In-silico analysis of FASLG gene resistance in Cancer Immunotherapy

Background The FASLG gene in the TNF superfamily binds with the receptor superfamily to induce apoptosis. FAS ligand and receptor interactions lead to a dominant nature in the immune process and control cellular death (apoptosis). The dynamism of the apoptotic-induced FASLG gene controls tumour-infiltrating lymphocytes and suppresses tumour responses called tumour counter-attacks. Intense evidence in the animal model illustrated that the FASLG (CD95L) gene functions govern T-cell revival and tumour exit. The justification of CD95L (CD178) controls tumours and induces inflammation. Those mechanisms forwarded the T-cell back into the tumour context by immune checkpoints restraining tumour growth. Also, the mechanisms suggested that CD178 in tumour cells contributes to immune escape. Objective So, the study proposed an in-silico analysis of the FASLG gene and its TNF family to pursue the molecular immunologic mechanisms linked with cancer and immunity in the model organisms.

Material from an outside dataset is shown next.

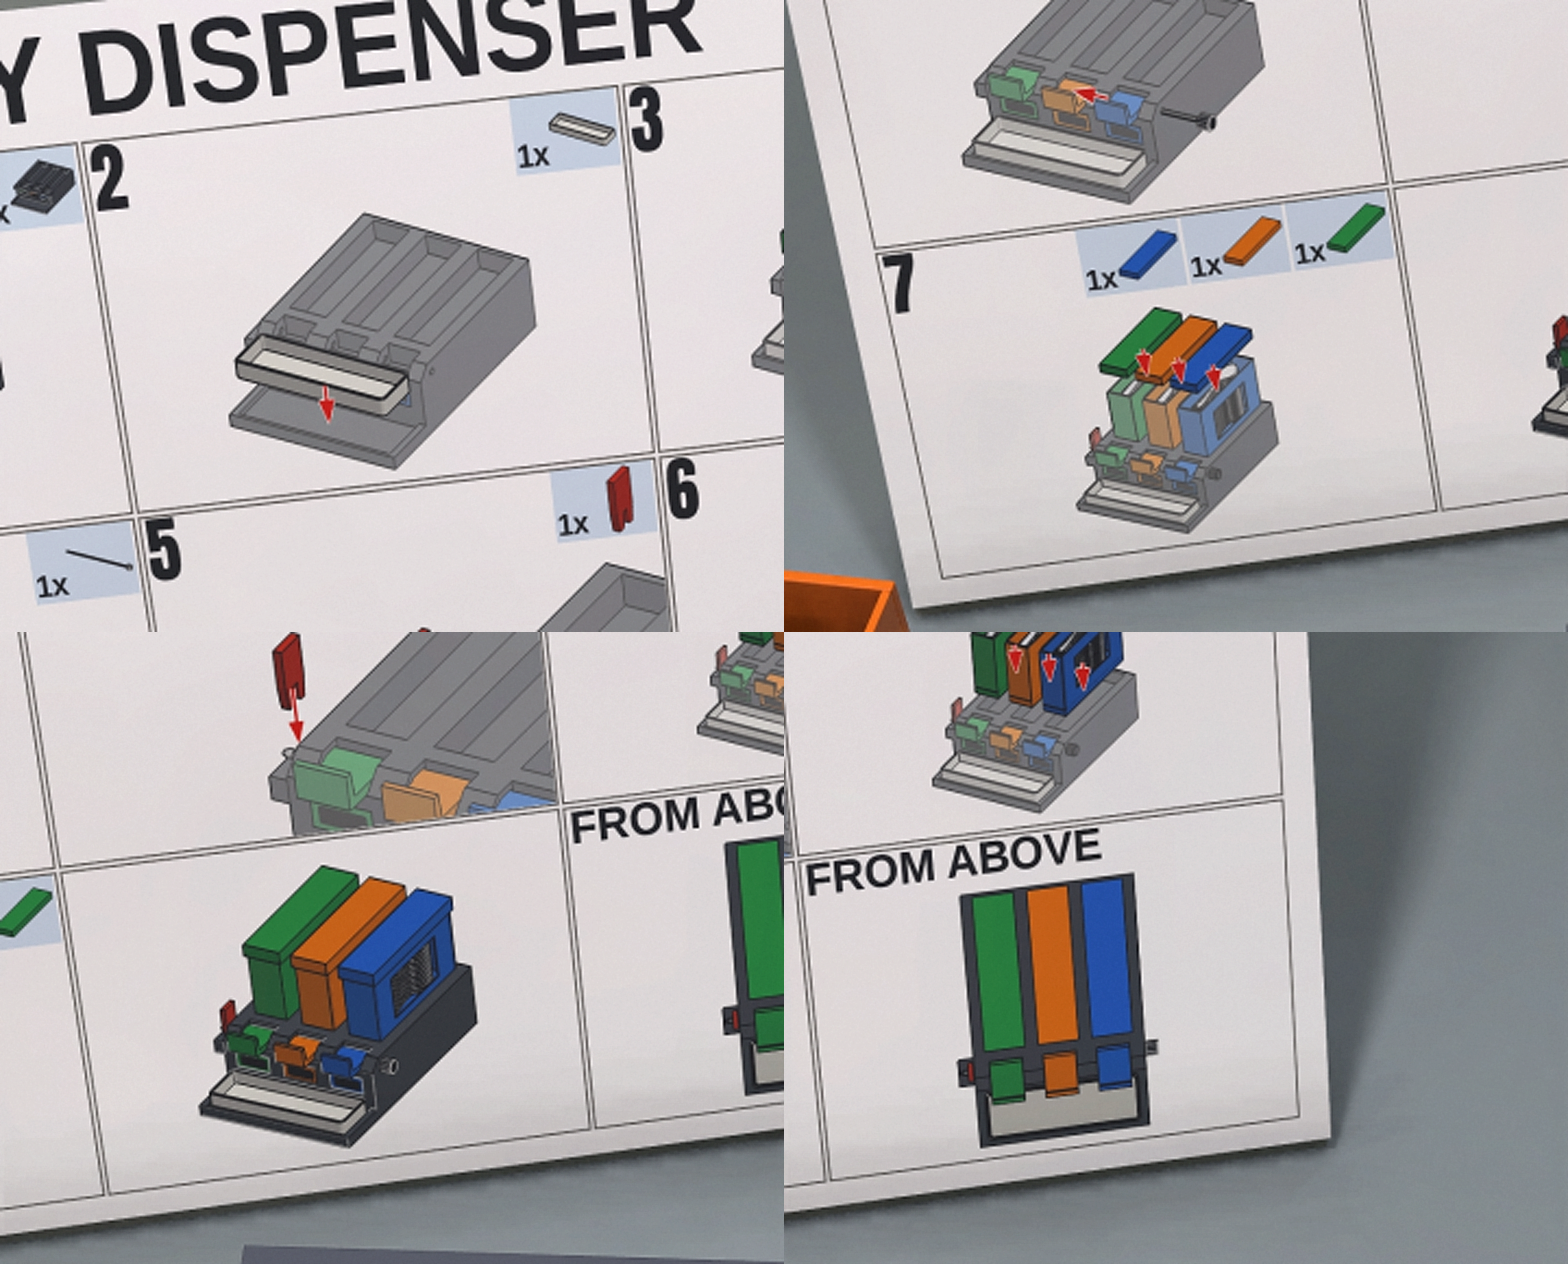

Hence, the study utilized bioinformatics and computational applications to learn about the TNF domain-mediated genes in two isolated organism’s genome. This application proposed a significant way to study particular genes in the genome. Results A genome-wide observation suggested multiple hits of the TNF domains in the fundamental TNF superfamily in Homo sapiens and Mus musculus . Further observation of the FASLG gene demonstrated the nucleotides, peptides, 3D structure, domain, motifs, phylogeny, gene expression, gene network, chromosome location, and signalling pathway in humans. The study remarked that the FASLG gene and its functional mechanisms are integrated with the immune process. Concluding remarks: The documented data forward the FALSG gene and its molecular mechanisms during T-cell initiation in the tumour microenvironment. Those molecular mechanisms proposed T-cell suppression by immune checkpoints and control of tumour progression via anti-tumour immune response.